AvantGo Launches New Mobile Sites; Works to Build Audience
The free mobile service needs smartphone adoption to grow in order to attract a wider array of advertisers.
The free mobile service needs smartphone adoption to grow in order to attract a wider array of advertisers.
Dot-com bust survivor AvantGo is building on its mobile marketing successes by launching rich mobile Web sites for auto brands including GM and Mercedes-Benz. Still, if the free Sybase iAnywhere service is to remain successful in the new, more-competitive mobile environment, it must reach beyond its current base of mostly-male business class consumers and early tech adopters.
AvantGo Senior Director Neil Versen describes current users of the service as “alpha consumers.” Many of those users have their PDAs and smartphones provided by their employer, so it makes sense that luxury vehicle brands, B-to-B advertisers like HP, tech advertisers such as Verizon and business-aimed media brands like Entrepreneur.com have created marketing and media channels on the service.
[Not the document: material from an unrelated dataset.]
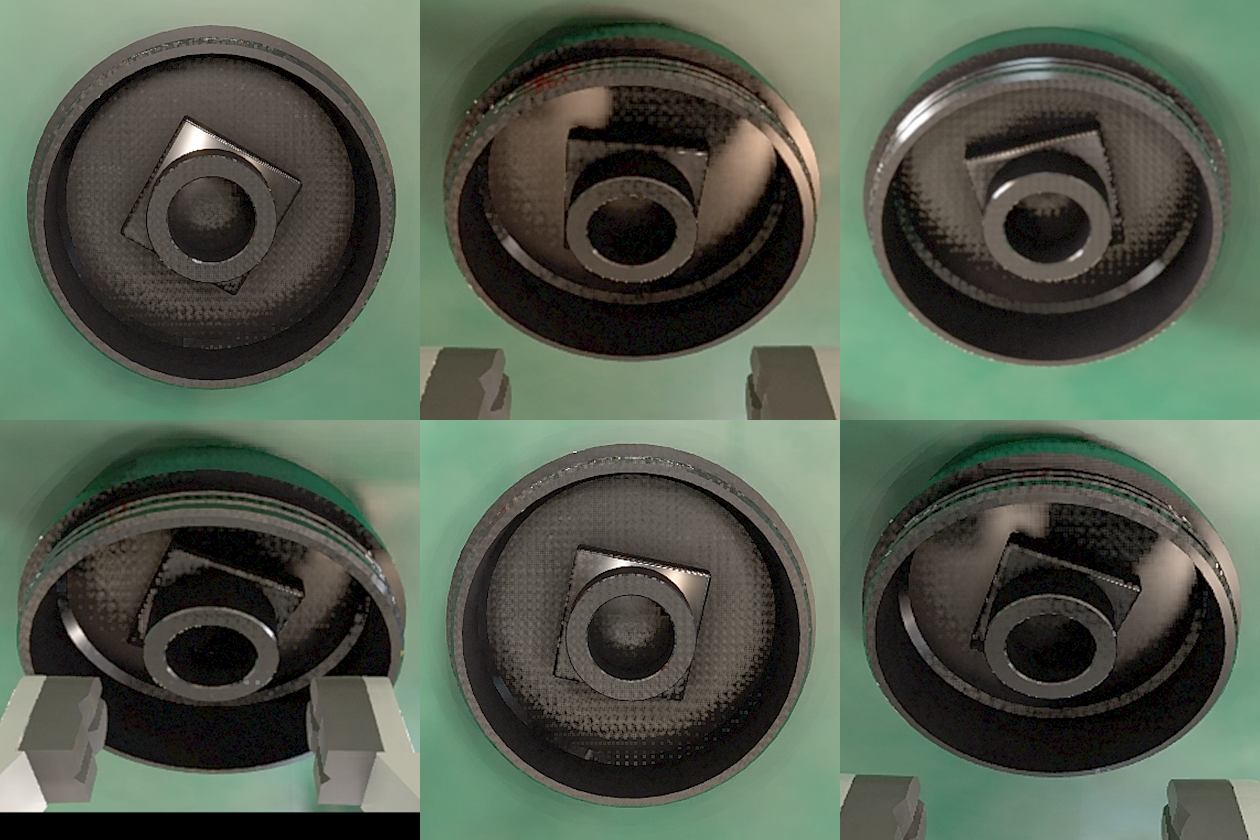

Travel advertisers including United and Marriott also place ads in AvantGo content.
To appeal to a wider variety of advertisers, increased mass market smartphone usage may be key. “Honestly, we’re not growing as fast as we want to, but part of that is what’s happening in the market,” suggested Versen, noting, “adoption of smartphones is not happening very quickly.” That’s partly because cost, complexity and concern over mobile viruses has deterred enterprise adoption.
Most AvantGo’s seven million users access its more than 1,000 ad-supported news, sports and weather, games, comparison shopping and travel sites through Internet-enabled PDA devices. They provide demographic data such as age, gender, income and profession when registering to access the free content. AvantGo uses that information to target display advertising. Some users upload the content to their devices through desktop synchronization.
Ads promoting GM’s Buick Lucerne channel are currently running on AvantGo and will throughout the year. GM has 9 product-line specific channels dedicated to models such as the 2007 Cadillac Escalade and the Saturn SKY; the sites feature exterior and interior photos, key vehicle features, options lists, color choices and dealer location searches. Versen explained that these new mobile marketing channels, which were kicked off in Q3 2005 with a Jeep Commander channel, offer more in-depth information than the brochure-style channels AvantGo offered in the past.
“People were using these ‘brochures’ as a way of learning more about the product, but also to shop with,” noted Versen. “We started to figure out that, hey, these guys are in-market .They’re looking for something to go shop with.” About 40 percent of AvantGo advertising on a monthly and quarterly basis is geared towards marketing channel formats, according to Versen.
On May 2, a marketing channel promoting the Toyota Camry is planned to go live, as is a CNET Auto Reviews media channel on May 9. Targeted ads promoting all marketing channels are served on AvantGo’s homepage or within its media channels.
Toyota is also set to sponsor the Sudoku game channel beginning in late this month or early next month, according to Versen. AvantGo sells most of the sponsorships for its media channels, and runs ads for other advertisers within those channels in non-exclusive sponsorship cases. Exclusive media channel sponsors include Budweiser and Michelob, which sponsor The SportingNews and MarketWatch channels respectively.
In addition to launching new media channels like the U.S. Postal Service-sponsored Entrepreneur.com and Xerox-sponsored PC World recently, AvantGo has added sponsored game channels including Microsoft Office Trivia and the GolfPride Golf Channel.
AvantGo is in talks with a consumer electronics retailer regarding a potential channel, and Versen hopes to have two major consumer electronics brands selling high definition televisions or digital cameras signed on as advertisers in time for the holiday season buying rush. The service also hopes to convince supermarket chains to create channels that would provide sale information and assist with shopping lists. Both efforts could help establish the company as a viable place for more general consumer brands to advertise.
Though AvantGo’s free ad-supported service is unique among numerous paid-subscription mobile content services (including the V CAST service from AvantGo advertiser, Verizon), Versen suspects that others could introduce similar offerings in the near future. In order to thrive, he stressed, the service must “stay ahead of the technology.” The main barrier is the audience level, he continued. “We want to continue to grow the audience. We want to make sure we’re on the right devices and that’s the key because the business model has already proven itself.”